19 June 2020, 09:14 AM
  • What going back to basics means for independent retailers
Is now the ideal time to go back to the roots of indie retail?

We’ve seen a huge shift over the last few months in the way that businesses operate, from team structures to stock. So with lockdown slowly being lifted and many stores reopening, will independent retailers revert to pre-coronavirus operations, or is it worth going back to the roots of independent retail?

“Change requires a lever, and the recent situation has made companies review what they are doing,” Michael Boyle, managing director of Fresh Retail, tells us. “Many speciality retailers have grown into significant size operations, and with that came layers of management, red tape and a slight detour from what actually matters. This is a gift to step back as a business leader and think about why.”

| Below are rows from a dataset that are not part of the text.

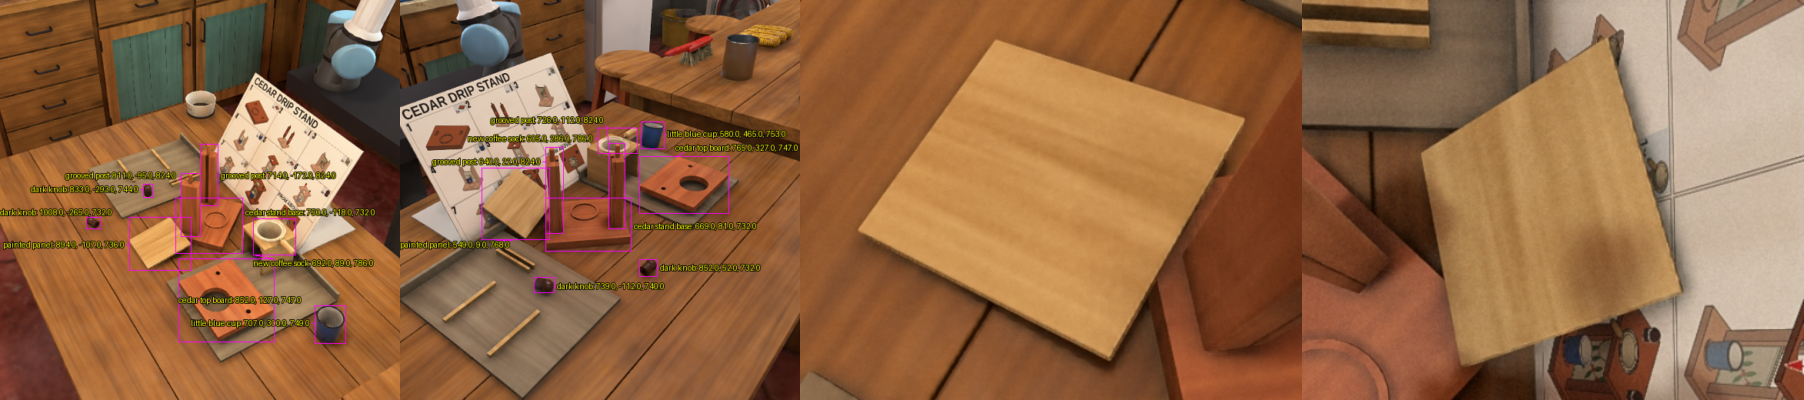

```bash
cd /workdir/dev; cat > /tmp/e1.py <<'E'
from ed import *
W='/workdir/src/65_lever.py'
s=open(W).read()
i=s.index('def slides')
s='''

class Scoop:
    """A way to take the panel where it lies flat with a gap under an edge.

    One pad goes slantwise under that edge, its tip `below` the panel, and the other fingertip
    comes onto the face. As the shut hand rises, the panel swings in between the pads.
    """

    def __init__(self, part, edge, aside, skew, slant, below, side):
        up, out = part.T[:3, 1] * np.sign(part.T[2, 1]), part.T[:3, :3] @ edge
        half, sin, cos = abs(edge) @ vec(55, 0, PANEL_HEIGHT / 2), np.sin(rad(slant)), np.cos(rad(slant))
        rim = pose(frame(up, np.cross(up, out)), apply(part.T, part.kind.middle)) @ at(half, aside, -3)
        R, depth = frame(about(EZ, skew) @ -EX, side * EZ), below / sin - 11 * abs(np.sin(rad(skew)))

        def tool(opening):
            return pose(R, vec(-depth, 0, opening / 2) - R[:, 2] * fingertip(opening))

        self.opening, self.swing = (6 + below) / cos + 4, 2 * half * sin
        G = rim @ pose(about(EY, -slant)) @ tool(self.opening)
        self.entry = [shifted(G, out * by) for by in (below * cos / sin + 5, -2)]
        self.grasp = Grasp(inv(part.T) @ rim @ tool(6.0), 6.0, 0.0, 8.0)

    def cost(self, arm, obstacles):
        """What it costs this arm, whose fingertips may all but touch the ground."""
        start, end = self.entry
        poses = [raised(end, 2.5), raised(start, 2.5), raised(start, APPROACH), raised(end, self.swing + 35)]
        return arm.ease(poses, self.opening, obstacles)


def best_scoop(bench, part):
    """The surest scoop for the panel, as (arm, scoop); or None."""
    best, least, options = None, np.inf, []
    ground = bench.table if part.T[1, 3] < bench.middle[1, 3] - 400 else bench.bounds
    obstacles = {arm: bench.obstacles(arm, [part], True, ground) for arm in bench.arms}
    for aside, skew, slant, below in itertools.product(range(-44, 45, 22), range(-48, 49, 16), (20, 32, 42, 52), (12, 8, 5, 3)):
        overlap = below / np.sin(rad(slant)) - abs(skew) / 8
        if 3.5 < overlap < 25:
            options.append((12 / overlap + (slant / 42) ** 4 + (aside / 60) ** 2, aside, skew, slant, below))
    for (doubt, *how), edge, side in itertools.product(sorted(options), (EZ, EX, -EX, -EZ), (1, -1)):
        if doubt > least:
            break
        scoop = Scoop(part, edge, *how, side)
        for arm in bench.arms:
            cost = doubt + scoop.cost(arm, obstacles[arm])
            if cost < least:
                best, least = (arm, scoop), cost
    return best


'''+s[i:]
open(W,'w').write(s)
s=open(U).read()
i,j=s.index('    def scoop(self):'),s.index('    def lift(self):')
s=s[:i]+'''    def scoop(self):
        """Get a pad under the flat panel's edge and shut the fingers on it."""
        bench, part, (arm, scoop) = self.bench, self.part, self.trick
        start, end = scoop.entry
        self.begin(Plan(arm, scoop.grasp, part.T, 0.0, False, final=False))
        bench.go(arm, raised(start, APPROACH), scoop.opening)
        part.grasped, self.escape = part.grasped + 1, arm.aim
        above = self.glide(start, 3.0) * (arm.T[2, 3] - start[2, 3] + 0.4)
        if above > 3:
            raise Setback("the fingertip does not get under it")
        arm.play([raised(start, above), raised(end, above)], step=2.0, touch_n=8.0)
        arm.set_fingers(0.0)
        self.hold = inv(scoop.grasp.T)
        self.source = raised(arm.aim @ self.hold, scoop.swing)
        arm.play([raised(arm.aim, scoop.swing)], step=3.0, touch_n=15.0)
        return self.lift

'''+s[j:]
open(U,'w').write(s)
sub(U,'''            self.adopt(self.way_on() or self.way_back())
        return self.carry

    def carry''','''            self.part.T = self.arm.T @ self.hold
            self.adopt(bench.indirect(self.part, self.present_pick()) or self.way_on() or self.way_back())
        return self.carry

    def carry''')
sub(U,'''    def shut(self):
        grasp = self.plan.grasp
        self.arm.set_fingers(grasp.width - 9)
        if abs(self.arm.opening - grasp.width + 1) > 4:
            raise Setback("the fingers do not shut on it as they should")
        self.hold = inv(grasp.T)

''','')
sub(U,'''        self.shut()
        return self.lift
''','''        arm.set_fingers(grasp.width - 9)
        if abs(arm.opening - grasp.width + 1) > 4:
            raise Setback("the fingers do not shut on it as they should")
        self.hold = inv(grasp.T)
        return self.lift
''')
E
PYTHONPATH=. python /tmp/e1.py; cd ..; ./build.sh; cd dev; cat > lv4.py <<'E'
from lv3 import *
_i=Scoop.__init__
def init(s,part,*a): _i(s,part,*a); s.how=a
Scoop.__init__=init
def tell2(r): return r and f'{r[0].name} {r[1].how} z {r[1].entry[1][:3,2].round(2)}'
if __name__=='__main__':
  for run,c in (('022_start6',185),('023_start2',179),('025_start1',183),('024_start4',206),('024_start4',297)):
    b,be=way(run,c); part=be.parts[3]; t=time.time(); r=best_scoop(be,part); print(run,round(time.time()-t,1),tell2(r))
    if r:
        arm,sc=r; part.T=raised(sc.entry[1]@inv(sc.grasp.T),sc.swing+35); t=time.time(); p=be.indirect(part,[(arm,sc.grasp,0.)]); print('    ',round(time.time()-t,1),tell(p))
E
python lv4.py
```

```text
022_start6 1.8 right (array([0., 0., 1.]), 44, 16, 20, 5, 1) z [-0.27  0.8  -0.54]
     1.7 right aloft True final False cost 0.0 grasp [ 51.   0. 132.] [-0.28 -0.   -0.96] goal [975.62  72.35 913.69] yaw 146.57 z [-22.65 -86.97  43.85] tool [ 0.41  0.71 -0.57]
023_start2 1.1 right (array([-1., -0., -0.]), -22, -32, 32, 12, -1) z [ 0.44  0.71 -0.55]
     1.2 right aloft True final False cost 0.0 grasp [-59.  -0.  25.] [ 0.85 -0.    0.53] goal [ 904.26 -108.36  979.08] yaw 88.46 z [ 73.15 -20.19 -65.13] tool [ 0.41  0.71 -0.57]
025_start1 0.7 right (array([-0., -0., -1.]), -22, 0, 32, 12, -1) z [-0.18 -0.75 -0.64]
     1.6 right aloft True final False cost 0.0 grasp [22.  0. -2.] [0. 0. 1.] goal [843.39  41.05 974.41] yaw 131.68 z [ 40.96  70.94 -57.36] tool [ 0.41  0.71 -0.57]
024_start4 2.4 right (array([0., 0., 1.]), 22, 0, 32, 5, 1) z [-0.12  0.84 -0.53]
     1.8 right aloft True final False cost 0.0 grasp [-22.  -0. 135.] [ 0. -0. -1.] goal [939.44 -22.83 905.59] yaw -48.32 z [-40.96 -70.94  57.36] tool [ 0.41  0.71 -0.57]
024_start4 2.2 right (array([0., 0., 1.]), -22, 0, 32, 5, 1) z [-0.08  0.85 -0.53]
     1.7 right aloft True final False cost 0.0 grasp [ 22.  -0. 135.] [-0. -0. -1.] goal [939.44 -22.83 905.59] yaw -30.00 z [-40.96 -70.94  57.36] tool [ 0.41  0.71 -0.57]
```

It’s a fine balance, though. JP Then, founder of Slerp and Crosstown Collective, a collaboration of independent food suppliers in London, says it’s also about being innovative: “I think now is the time for retailers to try something new,” he says. “We’ve recently seen some non-essential businesses open for the first time in months, and understandably, much of the focus in communications has been that customers should expect a new experience as businesses continue to adhere to Government guidelines. Customers are open to change, so now is the time to find a system that is efficient for your business operationally.”

Taking time to reassess
The concept of going ‘back to basics’ is fairly open-ended, and many business owners will interpret it differently.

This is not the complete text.